A key challenge in studying democracy is understanding who runs for office and what factors influence their success, particularly when it comes to descriptive representation – the extent to which a legislature reflects the demographic makeup of the population. Until recently, however, researchers had limited data on Canadian political candidates. Professor Semra Sevi of the University of Toronto has created the largest dataset of its kind, documenting every candidate who ran in Canadian federal and Ontario provincial elections since 1867. This comprehensive dataset has already enabled several groundbreaking studies on Canadian democracy. Read More
The dataset is remarkable for its size, covering more than 46,500 federal candidates and over 15,500 provincial candidates. It includes key details about each candidate – such as their name, date of birth, occupation, indigenous origins, identification with the 2SLGBTQIA+ community, gender, party affiliation, election date, electoral district, incumbency status, and vote share. Crucially, each candidate is assigned a unique identifier, allowing for career tracking across multiple elections – whether they won, lost, switched parties, or ran again.
Professor Sevi has used this dataset to publish numerous studies. One of her early analyses, with colleagues at the University of Montreal, addressed whether women get fewer votes. By examining data on over 21,000 candidates since 1921 (when women first ran for Parliament), they found that women candidates receive virtually the same vote share as men. The difference is only about half a percentage point. While a larger gap of about 2.5 percentage points existed in the 1920s, the gap has since become statistically insignificant in recent elections. This suggests that political parties should recruit and promote more women candidates without fear of an electoral penalty.
Building on this, Professor Sevi used the dataset to explore the incumbency advantage (those already holding office) in Canadian politics and whether this advantage differs between men and women. Her analysis of competitive districts in federal elections from 1990 to 2021 shows that winning candidates are more likely to run again, with men and women incumbents showing similar patterns. However, women who lose an election seem more likely to quit politics than their male counterparts.

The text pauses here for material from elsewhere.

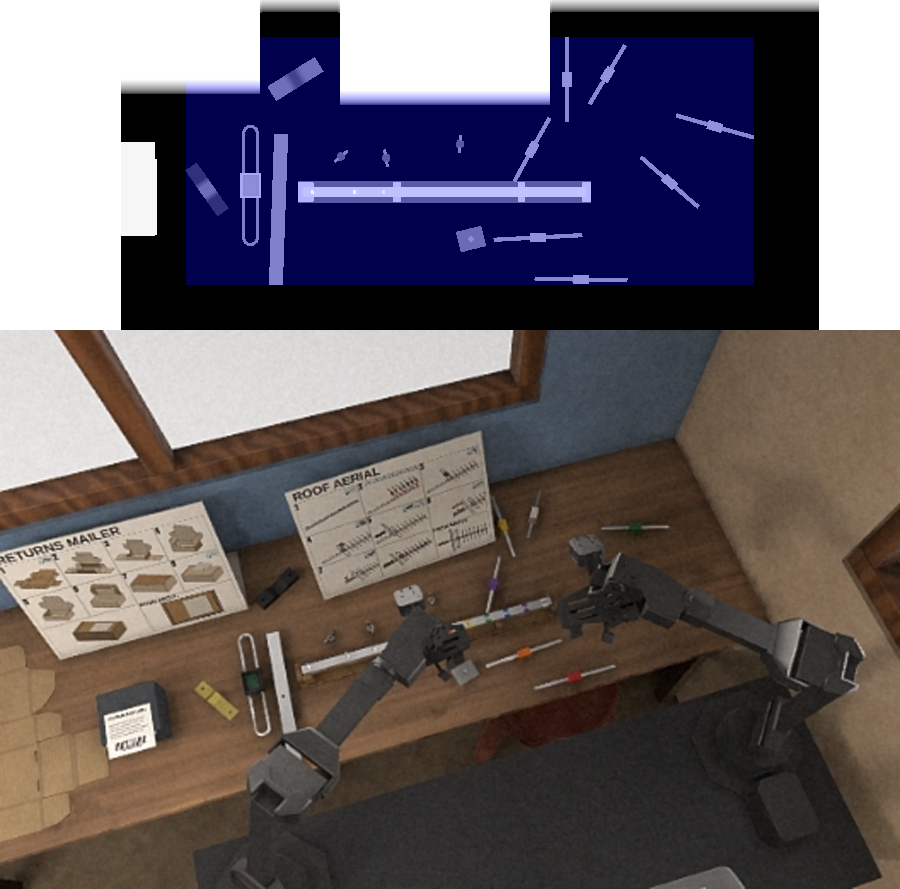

Professor Sevi’s research has also uncovered interesting trends in Canadian politics over time. For example, while the proportion of women candidates has surged – from less than 1% in 1921 to 38% in 2021 – they still make up only 30% of elected representatives. Additionally, the data shows that electoral turnover in Canada is higher than in many other countries, which could create more opportunities for new candidates to enter politics. These findings highlight both the progress and the ongoing challenges in achieving a truly representative democracy.
Professor Sevi’s work demonstrates the usefulness of her dataset and its incredible potential for future research. Some of her other research using these data include examining: legislative log-rolling: using a proposal lottery to identify causal effects, the incumbency advantage in Canadian elections, working-class descriptive representation in Canada’s federal parties, the effects of proposal power on incumbents’ vote share (with updated results from a naturally occurring experiment), gender and political campaign contributions in Canada, whether women get fewer votes in Ontario provincial elections, whether lawyers receive more votes, and legislative party switching and the changing nature of the Canadian party system from 1867 to 2015.
Each of these studies sheds light on different aspects of Canadian politics, from gender and party representation to electoral advantages and voting behavior. This pioneering dataset is advancing our understanding of the complex forces that shape who represents Canadians in Parliament – and what this means for the future of Canadian democracy.